When it comes to real estate, Elvis Presley is perhaps best known for Graceland, the fit-for-a-King estate that he purchased in 1957. But not all of the places Elvis called home in his lifetime were quite as lavish—in fact, many were downright humble. In November 2017, two of those modest properties went up for auction, through GWS Auctions.
The first was a run-down shotgun house that sits on 16.5 acres in Tupelo, Mississippi, reports Realtor.com.
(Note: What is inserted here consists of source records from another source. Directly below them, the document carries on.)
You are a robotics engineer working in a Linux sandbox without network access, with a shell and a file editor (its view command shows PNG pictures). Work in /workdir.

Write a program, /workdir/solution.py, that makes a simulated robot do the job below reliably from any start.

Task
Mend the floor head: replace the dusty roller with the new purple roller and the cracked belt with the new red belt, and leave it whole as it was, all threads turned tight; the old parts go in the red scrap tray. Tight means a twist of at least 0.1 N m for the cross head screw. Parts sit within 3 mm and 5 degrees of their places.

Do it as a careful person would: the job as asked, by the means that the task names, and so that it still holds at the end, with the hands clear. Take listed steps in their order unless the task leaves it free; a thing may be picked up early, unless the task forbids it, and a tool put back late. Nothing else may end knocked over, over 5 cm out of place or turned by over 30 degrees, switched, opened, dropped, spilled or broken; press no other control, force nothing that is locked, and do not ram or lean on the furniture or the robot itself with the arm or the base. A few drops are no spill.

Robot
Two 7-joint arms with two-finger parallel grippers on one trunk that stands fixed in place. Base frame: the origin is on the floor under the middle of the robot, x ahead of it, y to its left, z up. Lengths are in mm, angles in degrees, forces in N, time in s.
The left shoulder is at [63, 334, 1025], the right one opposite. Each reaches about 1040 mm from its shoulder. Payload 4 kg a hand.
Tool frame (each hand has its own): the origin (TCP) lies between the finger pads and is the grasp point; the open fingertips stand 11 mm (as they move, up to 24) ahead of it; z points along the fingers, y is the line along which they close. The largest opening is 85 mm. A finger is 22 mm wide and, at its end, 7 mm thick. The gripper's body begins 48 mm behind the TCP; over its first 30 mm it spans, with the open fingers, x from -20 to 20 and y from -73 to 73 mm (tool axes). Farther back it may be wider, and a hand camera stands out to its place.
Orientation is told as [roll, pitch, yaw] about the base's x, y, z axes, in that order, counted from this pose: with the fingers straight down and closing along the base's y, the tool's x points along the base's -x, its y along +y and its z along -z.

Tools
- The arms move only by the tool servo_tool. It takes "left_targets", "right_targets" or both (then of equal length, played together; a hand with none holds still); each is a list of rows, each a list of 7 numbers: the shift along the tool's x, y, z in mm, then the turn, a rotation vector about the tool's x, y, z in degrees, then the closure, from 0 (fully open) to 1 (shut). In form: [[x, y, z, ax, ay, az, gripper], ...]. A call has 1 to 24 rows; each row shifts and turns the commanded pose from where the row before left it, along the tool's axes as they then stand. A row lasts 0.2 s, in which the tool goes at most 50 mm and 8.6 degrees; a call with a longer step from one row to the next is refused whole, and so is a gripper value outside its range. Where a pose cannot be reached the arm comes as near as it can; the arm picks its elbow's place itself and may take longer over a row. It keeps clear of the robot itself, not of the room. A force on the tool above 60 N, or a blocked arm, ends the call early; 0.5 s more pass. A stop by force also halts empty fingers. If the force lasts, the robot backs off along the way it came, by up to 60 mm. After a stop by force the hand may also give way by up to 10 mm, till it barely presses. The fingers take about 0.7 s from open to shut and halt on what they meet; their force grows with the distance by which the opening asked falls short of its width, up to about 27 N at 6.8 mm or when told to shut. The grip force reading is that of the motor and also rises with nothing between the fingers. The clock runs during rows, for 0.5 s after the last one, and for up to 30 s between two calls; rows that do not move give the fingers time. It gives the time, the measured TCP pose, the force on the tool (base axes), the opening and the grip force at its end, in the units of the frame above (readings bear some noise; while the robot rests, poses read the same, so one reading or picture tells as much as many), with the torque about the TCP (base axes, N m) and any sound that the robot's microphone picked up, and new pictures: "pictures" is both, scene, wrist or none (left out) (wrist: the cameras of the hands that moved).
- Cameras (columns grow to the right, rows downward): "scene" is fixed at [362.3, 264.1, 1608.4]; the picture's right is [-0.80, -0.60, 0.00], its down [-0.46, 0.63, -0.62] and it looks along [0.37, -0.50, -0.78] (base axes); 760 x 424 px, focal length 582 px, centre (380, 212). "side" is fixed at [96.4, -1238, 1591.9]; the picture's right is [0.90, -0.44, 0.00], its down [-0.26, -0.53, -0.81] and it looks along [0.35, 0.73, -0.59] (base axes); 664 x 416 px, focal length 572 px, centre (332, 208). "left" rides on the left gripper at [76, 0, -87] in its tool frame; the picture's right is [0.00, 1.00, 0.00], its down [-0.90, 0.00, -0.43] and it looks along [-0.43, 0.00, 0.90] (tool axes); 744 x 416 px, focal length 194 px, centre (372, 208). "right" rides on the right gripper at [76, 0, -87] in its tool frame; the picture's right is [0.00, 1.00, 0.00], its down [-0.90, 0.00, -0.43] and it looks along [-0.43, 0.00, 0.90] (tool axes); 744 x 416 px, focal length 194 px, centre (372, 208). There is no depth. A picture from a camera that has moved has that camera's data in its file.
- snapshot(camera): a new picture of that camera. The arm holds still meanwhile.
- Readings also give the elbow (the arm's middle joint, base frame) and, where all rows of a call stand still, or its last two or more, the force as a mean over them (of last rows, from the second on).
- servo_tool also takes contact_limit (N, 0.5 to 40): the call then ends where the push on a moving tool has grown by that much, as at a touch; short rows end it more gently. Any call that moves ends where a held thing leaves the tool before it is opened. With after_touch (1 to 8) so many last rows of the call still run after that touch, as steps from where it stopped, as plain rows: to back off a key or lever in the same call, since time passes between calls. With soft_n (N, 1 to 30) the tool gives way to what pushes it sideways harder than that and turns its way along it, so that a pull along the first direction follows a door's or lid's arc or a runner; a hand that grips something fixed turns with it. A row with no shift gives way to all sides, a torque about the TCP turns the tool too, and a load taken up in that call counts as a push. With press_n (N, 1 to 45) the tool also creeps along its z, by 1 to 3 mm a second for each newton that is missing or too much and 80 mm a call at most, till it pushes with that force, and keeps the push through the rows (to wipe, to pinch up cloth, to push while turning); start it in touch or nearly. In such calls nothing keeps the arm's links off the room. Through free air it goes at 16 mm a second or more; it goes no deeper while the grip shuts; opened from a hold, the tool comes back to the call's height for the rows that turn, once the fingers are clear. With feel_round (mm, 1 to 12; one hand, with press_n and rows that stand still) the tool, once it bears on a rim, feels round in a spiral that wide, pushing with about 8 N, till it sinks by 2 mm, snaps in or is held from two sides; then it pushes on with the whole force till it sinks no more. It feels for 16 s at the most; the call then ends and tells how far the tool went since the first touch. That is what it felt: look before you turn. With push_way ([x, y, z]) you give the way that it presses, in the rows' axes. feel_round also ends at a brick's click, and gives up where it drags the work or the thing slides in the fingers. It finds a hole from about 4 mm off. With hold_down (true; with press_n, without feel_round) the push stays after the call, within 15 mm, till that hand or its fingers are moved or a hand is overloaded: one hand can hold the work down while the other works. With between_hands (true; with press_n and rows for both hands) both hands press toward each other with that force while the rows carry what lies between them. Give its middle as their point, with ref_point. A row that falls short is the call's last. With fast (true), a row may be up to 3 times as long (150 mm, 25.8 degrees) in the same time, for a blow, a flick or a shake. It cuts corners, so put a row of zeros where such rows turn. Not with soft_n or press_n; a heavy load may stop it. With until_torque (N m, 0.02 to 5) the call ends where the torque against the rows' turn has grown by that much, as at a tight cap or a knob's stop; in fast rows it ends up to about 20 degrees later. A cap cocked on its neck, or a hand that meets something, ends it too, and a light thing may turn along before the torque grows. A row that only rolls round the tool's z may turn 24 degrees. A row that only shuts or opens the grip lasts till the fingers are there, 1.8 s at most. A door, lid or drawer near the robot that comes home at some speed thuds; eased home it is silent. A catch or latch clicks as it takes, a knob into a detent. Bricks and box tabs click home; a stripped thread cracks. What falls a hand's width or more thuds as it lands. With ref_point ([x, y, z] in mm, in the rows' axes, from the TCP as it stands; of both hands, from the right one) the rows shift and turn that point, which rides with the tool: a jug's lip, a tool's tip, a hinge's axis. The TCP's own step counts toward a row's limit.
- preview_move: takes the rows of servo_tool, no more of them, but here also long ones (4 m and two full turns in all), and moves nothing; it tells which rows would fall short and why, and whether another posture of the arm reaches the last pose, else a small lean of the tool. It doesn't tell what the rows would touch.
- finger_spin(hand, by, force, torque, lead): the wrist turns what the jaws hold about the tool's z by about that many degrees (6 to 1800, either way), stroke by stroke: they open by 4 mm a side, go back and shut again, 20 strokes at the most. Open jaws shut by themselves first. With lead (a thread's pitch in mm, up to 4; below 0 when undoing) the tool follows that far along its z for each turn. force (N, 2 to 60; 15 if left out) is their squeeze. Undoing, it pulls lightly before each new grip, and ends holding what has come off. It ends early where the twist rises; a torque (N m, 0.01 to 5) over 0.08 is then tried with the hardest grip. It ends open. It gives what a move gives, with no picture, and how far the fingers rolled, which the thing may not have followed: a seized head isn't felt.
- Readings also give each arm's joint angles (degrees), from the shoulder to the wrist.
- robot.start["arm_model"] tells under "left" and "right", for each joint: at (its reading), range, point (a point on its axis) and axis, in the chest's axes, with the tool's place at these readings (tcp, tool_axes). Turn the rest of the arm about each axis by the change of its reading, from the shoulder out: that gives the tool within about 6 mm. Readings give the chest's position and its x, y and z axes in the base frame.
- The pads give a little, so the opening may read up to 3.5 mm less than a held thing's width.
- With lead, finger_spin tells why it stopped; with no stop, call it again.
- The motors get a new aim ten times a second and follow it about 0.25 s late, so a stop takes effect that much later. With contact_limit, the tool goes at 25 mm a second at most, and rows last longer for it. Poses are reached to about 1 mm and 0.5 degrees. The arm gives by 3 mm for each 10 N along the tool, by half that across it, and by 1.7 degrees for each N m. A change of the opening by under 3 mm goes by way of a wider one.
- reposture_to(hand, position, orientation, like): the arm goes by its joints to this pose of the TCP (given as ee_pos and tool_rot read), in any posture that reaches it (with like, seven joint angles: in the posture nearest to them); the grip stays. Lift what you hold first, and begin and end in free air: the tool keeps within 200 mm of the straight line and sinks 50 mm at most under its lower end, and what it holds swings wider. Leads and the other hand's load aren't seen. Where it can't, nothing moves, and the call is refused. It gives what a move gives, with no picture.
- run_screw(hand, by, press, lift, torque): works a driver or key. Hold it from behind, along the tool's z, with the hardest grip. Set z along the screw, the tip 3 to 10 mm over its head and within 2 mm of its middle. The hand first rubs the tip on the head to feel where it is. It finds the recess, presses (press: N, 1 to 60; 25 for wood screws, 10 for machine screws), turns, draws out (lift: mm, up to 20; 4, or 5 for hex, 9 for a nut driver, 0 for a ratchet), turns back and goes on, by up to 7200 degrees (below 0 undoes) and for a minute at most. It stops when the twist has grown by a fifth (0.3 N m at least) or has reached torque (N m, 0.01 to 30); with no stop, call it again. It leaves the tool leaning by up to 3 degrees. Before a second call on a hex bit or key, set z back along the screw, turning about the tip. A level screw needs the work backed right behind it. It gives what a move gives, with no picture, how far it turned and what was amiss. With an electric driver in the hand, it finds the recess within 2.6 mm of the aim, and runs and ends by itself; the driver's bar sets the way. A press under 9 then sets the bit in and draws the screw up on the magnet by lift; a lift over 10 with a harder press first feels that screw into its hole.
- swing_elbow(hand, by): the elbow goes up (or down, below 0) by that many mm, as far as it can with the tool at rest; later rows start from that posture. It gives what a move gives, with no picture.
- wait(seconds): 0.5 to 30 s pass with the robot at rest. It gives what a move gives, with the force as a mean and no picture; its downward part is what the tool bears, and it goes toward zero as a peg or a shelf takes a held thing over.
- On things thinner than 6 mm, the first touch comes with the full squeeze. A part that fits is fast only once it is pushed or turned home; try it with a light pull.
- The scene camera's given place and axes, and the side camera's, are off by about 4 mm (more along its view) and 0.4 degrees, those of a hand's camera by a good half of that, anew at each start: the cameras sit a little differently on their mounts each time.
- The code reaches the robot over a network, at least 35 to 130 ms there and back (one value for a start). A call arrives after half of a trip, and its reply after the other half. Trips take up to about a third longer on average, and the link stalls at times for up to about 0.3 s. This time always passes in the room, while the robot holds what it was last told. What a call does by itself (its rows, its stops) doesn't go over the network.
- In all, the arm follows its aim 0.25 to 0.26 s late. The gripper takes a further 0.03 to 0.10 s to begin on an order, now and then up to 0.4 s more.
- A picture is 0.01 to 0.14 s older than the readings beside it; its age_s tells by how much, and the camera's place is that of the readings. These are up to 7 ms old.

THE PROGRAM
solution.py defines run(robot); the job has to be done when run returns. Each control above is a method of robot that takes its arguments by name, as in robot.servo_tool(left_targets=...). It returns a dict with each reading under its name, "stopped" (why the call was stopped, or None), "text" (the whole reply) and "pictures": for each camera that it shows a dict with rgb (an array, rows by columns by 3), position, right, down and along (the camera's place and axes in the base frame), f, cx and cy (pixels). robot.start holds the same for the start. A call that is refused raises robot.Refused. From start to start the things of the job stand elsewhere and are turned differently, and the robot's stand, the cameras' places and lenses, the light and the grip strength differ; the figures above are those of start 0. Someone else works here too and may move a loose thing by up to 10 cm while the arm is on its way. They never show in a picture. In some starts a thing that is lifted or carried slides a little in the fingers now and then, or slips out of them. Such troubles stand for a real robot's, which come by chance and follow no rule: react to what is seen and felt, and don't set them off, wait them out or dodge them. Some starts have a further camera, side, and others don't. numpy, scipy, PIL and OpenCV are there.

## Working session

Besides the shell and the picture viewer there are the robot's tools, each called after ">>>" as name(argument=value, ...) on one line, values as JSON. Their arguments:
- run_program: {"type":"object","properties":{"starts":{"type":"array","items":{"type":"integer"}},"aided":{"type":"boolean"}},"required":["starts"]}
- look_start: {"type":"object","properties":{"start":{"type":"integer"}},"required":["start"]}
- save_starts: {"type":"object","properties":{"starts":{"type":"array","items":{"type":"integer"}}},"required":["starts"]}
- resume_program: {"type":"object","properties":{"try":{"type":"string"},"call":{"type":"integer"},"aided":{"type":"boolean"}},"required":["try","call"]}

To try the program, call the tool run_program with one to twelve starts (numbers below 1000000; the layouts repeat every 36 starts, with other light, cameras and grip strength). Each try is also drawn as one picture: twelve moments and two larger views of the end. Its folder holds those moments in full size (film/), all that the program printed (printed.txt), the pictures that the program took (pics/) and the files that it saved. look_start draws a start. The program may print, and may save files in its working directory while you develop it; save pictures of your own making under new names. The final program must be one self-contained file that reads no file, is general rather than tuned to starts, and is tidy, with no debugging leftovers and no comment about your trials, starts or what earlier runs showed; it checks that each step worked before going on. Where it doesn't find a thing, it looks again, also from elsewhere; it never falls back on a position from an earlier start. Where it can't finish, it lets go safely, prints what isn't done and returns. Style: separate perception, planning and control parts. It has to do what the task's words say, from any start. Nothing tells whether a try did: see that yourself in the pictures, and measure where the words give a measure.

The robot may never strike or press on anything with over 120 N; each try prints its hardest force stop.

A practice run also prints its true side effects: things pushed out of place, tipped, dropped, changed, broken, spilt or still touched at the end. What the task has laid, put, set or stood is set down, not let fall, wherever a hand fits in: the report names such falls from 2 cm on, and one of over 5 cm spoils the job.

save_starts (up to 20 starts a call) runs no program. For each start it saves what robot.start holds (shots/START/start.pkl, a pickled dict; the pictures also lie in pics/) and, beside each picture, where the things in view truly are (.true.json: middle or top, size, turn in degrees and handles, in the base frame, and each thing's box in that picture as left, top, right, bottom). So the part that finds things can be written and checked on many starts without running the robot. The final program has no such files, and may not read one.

Originally built in the 1920s by Vernon and Vestor Presley, the singer's father and uncle, the bidding started at $25,000—though GWS estimated that it's worth $2 million to $2.5 million, thanks to its association with the King.
According to Charlene Presley, a relative by marriage, Elvis lived on the property as a schoolboy with his mother Gladys Presley and would often play in the nearby creek. "This house is a house that Elvis and Gladys lived in and he went to school at Lawhon School in the third grade," Charlene told the Washington Post. "She would walk him to school down this street and around to Lawhon."
The second home was once a part of "Circle G Ranch," a group of mobile homes that sat near the King's ranch in Mississippi in the 1960s, where Elvis and his "Memphis Mafia" friends would hang out. The 60-foot-long, two-bedroom mobile home on the auction block was added for Elvis and his wife, Priscilla, so they could stay close to the gang when they wanted to (the couple even reportedly spent part of their honeymoon here!). Bidding began at $5,000, but GWS estimates the value between $250,000 and $500,000.
Once a party pad, this Delta-manufactured mobile home has definitely seen better days, but true Elvis fans will certainly be fascinated by the retro interiors, which are just as Elvis and Priscilla left them.
More than 150 other items were also auctioned off, including Elvis's private jet, 1957 pink Cadillac, and a boat named "Hound Dog." "Their possessions are rare, but beyond any monetary value, fans place an emotional value on owning something that came in contact with their idols," GWS Auctions owner Brigitte Kruse told the Washington Post.